L'administration de Donald Trump a annoncé qu'elle étudiait des options pour acquérir le Groenland, tout en revendiquant simultanément un accord pour vendre des millions de barils de pétrole vénézuélien, marquant le cinquième anniversaire de l'attaque du Capitole du 6 janvier. La secrétaire de presse de la Maison Blanche, Karoline Leavitt, a confirmé que les discussions concernant l'acquisition du Groenland incluaient une éventuelle implication militaire.
L'annonce concernant le pétrole vénézuélien porte sur une vente prévue entre 1,8 et 3 milliards de barils, provenant du Venezuela sous l'autorité de dirigeants intérimaires qui, selon les informations, coopèrent avec l'administration Trump. Cette évolution concrétise une aspiration de longue date du président Trump, qui a publiquement plaidé pour l'utilisation de l'armée américaine afin d'extraire des ressources pétrolières des nations après une intervention militaire.
Le Premier ministre canadien, Mark Carney, a rencontré la Première ministre danoise, Mette Frederiksen, pour souligner que la décision concernant l'avenir du Groenland et du Danemark appartient uniquement aux peuples du Danemark et du Groenland.
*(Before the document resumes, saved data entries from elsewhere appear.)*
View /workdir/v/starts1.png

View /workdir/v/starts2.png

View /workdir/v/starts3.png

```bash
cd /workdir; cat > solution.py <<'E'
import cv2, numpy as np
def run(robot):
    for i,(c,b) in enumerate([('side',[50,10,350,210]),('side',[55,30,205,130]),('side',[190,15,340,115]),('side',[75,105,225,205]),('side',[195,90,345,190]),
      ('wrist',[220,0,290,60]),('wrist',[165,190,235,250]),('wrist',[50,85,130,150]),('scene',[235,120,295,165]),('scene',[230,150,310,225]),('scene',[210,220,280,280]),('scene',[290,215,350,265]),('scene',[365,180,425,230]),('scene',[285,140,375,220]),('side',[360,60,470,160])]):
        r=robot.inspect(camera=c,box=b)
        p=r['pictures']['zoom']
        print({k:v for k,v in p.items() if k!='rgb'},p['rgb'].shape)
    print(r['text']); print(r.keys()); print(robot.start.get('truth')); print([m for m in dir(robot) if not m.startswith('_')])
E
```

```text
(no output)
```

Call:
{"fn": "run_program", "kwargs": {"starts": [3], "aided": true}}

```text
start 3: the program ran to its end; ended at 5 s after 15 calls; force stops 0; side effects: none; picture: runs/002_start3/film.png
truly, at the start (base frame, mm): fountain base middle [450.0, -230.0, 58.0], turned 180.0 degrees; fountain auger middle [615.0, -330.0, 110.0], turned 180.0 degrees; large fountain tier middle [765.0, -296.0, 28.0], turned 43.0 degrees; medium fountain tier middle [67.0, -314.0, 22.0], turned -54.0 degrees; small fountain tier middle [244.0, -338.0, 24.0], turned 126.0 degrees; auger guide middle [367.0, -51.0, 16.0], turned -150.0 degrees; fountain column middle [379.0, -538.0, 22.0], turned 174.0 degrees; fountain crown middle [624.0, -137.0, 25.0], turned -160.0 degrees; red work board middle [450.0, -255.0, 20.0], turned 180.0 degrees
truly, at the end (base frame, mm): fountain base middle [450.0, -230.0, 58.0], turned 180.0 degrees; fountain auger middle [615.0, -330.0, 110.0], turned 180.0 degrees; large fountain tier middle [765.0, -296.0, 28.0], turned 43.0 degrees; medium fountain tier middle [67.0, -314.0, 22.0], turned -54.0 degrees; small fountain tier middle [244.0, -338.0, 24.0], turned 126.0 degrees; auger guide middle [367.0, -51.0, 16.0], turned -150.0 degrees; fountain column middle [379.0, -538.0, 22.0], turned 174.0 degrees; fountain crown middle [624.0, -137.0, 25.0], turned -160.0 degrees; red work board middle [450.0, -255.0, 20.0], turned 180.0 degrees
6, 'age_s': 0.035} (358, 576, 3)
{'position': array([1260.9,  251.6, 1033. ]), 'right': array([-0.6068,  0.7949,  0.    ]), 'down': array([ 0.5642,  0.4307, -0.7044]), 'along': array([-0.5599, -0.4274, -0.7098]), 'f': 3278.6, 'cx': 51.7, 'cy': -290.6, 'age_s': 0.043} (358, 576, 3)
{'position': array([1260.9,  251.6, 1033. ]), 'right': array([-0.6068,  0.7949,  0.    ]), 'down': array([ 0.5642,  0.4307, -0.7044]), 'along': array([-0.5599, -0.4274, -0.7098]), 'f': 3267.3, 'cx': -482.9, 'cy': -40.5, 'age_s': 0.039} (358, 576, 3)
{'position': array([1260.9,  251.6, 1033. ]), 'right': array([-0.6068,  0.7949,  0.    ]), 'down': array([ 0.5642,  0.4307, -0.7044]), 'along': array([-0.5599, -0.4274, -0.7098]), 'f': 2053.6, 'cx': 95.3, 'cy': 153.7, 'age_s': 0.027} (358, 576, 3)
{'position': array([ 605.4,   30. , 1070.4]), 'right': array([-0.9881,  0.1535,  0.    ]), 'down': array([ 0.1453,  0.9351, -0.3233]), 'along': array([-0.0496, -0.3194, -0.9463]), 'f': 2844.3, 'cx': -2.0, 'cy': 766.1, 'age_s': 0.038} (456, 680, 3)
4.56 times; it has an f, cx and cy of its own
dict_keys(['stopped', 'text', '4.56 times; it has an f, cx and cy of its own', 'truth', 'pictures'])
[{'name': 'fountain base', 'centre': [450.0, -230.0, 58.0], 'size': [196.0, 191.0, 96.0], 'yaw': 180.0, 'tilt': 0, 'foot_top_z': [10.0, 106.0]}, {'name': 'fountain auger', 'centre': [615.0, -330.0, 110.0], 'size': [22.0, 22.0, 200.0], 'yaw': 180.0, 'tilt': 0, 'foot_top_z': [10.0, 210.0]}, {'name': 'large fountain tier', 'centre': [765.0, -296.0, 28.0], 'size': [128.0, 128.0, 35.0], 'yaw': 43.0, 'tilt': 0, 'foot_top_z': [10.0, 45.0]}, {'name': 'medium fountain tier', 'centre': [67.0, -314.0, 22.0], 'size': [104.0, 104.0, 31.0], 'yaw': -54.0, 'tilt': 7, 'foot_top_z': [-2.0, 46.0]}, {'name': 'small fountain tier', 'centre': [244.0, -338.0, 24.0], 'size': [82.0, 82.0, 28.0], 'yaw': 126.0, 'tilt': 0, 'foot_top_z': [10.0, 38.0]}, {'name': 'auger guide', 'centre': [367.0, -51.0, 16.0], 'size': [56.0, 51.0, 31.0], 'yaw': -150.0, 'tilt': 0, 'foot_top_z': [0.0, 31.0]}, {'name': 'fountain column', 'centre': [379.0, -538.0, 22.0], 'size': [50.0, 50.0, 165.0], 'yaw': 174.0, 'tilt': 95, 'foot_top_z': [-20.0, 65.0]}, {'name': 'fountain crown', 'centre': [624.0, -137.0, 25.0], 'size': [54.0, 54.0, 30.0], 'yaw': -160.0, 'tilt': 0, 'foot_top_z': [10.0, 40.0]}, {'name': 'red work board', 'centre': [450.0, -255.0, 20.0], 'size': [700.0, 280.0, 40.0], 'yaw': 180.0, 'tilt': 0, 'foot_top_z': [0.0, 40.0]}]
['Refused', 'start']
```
Le sénateur Ruben Gallego (D-AZ), ancien marine et vétéran de la guerre d'Irak, a condamné la perspective d'une éventuelle invasion du Groenland comme étant "INSENSÉE" et a exhorté le Congrès à intervenir et à bloquer toute action de ce type.
La présidente vénézuélienne par intérim, Delcy Rodríguez, a adopté une position plus conflictuelle à l'égard des États-Unis.
L'acquisition potentielle du Groenland soulève des considérations géopolitiques et économiques complexes. Le Groenland, territoire autonome au sein du Royaume du Danemark, possède une importance stratégique significative en raison de sa situation géographique et de ses potentielles ressources naturelles. Toute tentative des États-Unis d'acquérir le territoire se heurterait probablement à une forte opposition du Danemark et potentiellement d'autres acteurs internationaux.
La proposition de vente de pétrole vénézuélien soulève des questions quant à la légitimité et à la stabilité de l'accord, compte tenu des troubles politiques et économiques persistants au Venezuela. L'impact de cet accord sur les marchés pétroliers mondiaux et ses potentielles ramifications pour les sanctions américaines existantes contre le Venezuela restent incertains.